我抬手抹去那滴眼泪,倔强地质问:“你折磨我,我认了,这都是我咎由自取!但是我的孩子什么都没做错,他甚至没机会看一看这个世界,你们凭什么这么对他?”

周临川看着我的眼睛,似有片刻的失神,最终轻声道:“好。”

苏月急了:“临川!”

“好了,月月,我带你去看看西郊的那栋房子。”周临川拉着她往外走。

苏月回头,看向我的眼里有滔天的恨意。

3

我没想过周临川陪苏月去了西郊后会再回来。

见到他时,我很意外:“你怎么回来了?”

周临川蹙眉,“这是我家。”

我不屑地勾唇,讥讽道:“你又不止一个家,不过房子而已,你的温柔乡不是更舒适吗?”

“如果这里对你来说只是房子的话,你就不会抗议苏月办生日宴了。”

他这句话听得我莫名其妙,我懒得去思考他的话,转身上楼。

“许幼凝。”他叫住我。

我脚步顿住,斜睨着他:“有事?”

他不自然地摸了摸鼻子:“今天的事,是我疏忽了。孩子的事,是我对不起你。”

说完,他拿出一把菊花,插进花瓶。

我觉得好新奇,他居然还会有觉得主动认错的时候。

可现在说这些又有什么用呢?

我神色如常,目光冷冷地落到他脸上:“你这话什么意思呢?大事化小吗?你不是疏忽,你是忘了,你从头到尾根本没在意过那个孩子。”

“你也不必对我说什么对不起,现在说这些不过是想听到我说一句‘没关系’,好让你自己的良心好受一点。可我偏不,我不会原谅你的,周临川。”

“我会一辈子恨你。我对你的仇恨会像毒蛇一样,把你死死缠住,不死不休。”

“好,很好。”周临川眯了眯眼,表情看不出喜怒。

“不好,和你待在一个空间,我很不好,”我眉头紧拧,“我们什么时候离婚?”

“你刚刚不是说不死不休吗?离了婚还怎么不死不休?”

不知是不是我眼花,某一瞬居然在他脸上看见了笑意,不过很快又消失不见。

我冷笑一声:“放心,就算离婚,我也会一直恨你的。
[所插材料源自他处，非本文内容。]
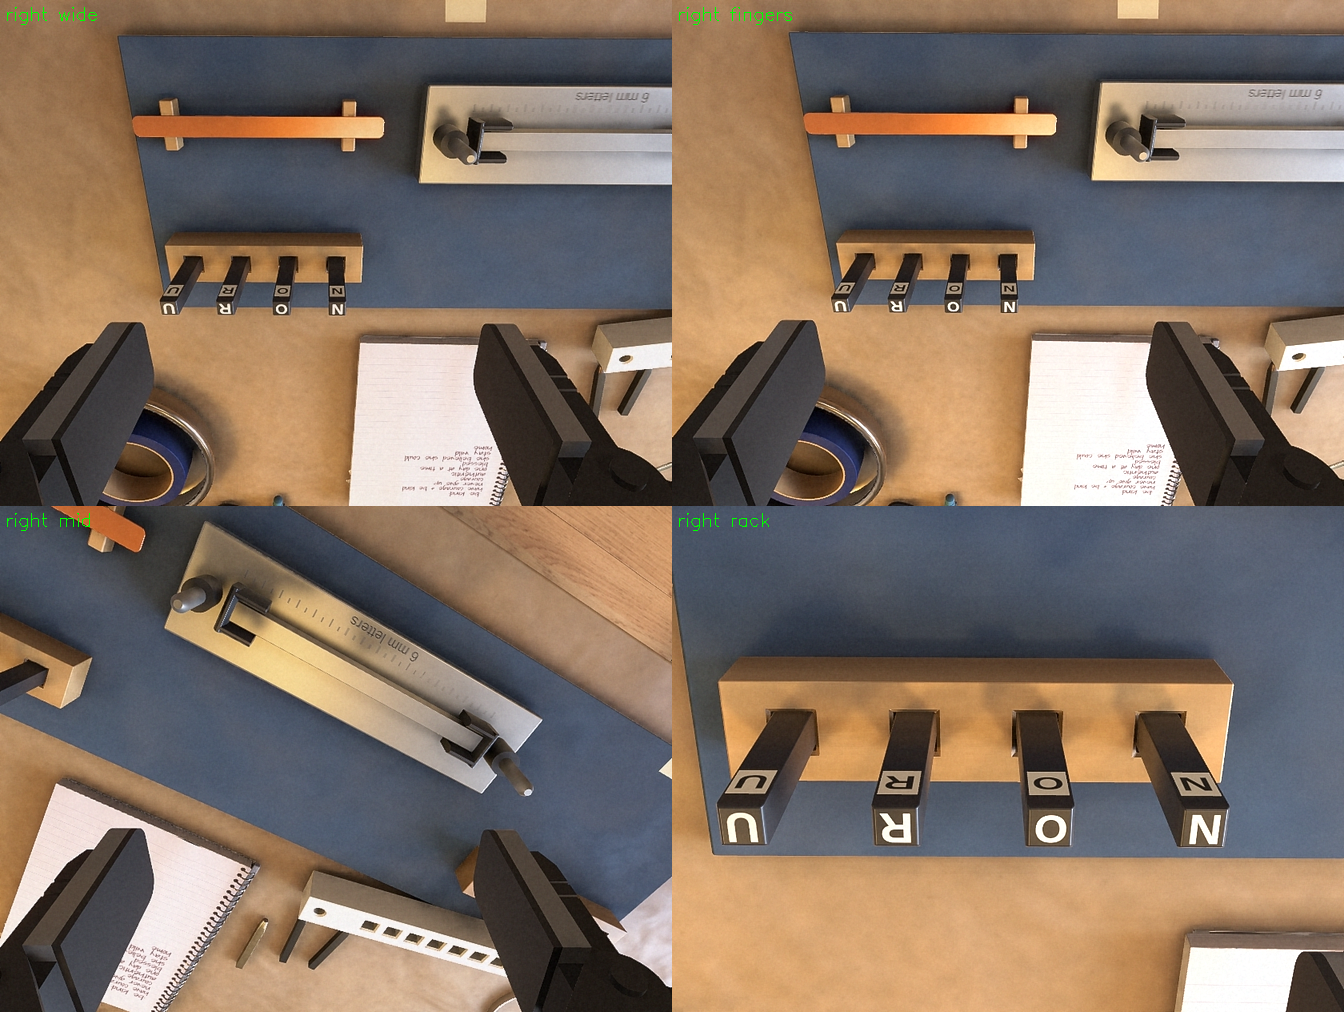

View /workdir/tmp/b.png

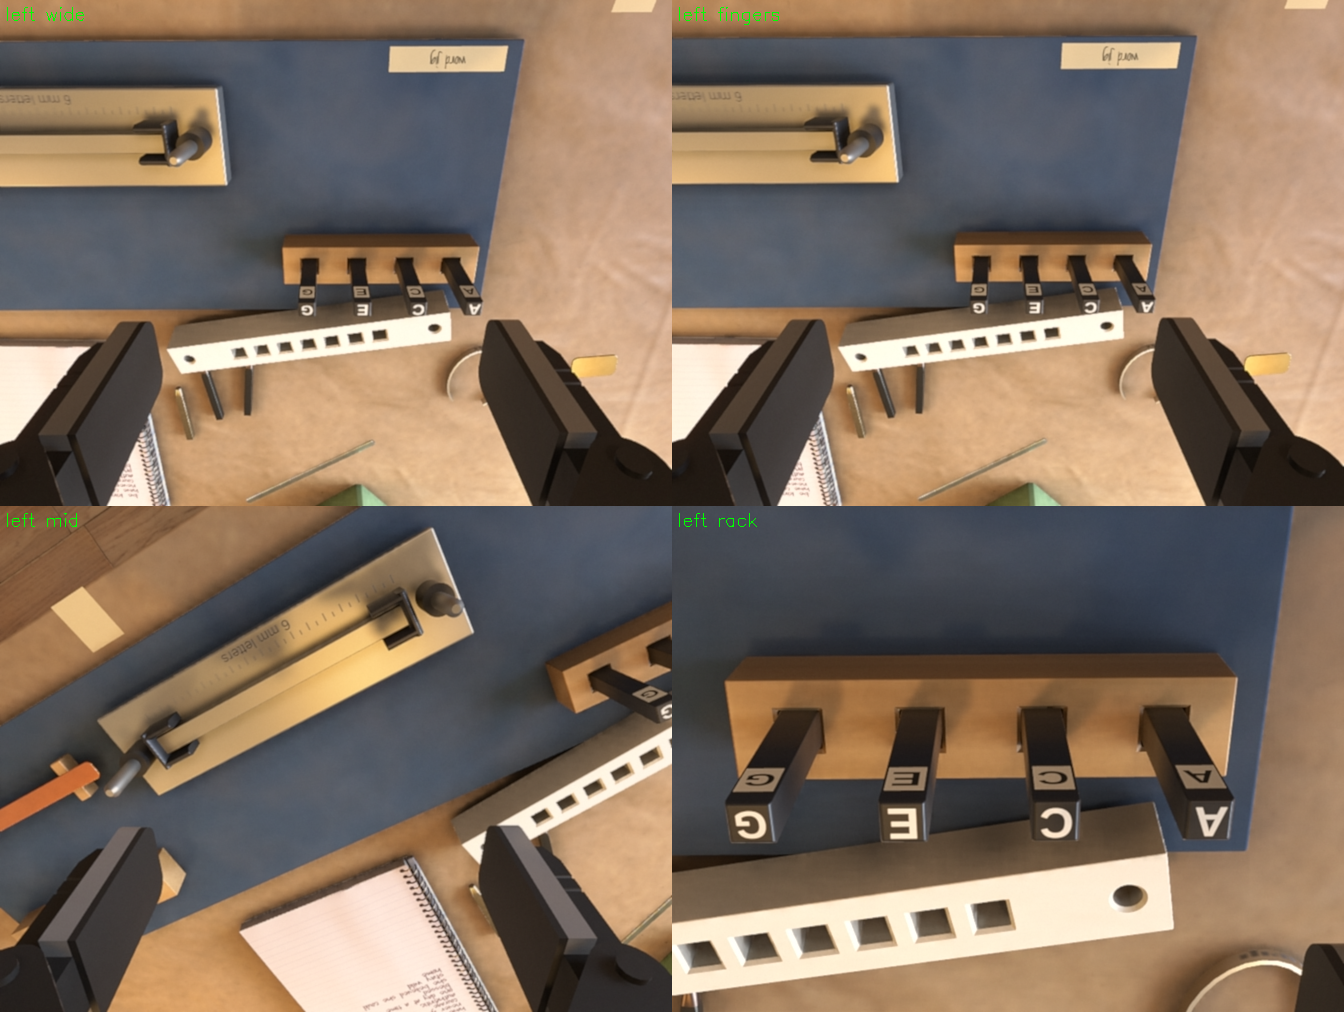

”

周临川神色从容:“我记得我已经答应了你的要求,这次你又要什么?”

我叹了口气,“我什么都不要。我说真的,周临川,我们离婚吧。”

“如果是这种事,你就不要再想了。”他烦躁地松了松领带。

“周临川,原因呢?总不能是因为你舍不得我,舍不得这一地鸡毛的婚姻吧?”

“你想多了,许幼凝,我说过,当初是你不肯放手,现在我也不在意了。”

“你恨我,我也不爱你,我们就这样互相折磨吧,这就是我们的报应。”

我没再纠结离婚的问题,而是提出了一个突兀的要求:“你把这里的钥匙给我。”

他不解地看我:“你不是有钥匙?”

“我要出去一趟,万一你趁我不在放苏月进来开派对呢?”

我要去旅行了。

既然他不愿意和我离婚,我的其他计划也得照常进行。

我要用力地享受人生的最后这段时光,谁都别想绊住我的步伐。

周临川眉头微蹙:“我不是这种人,答应你的事,我不会食言。”

我像是听到什么天大的笑话似的,狂笑不止:“你倒是不心虚。婚礼上你不是还答应要对我忠贞不移吗?”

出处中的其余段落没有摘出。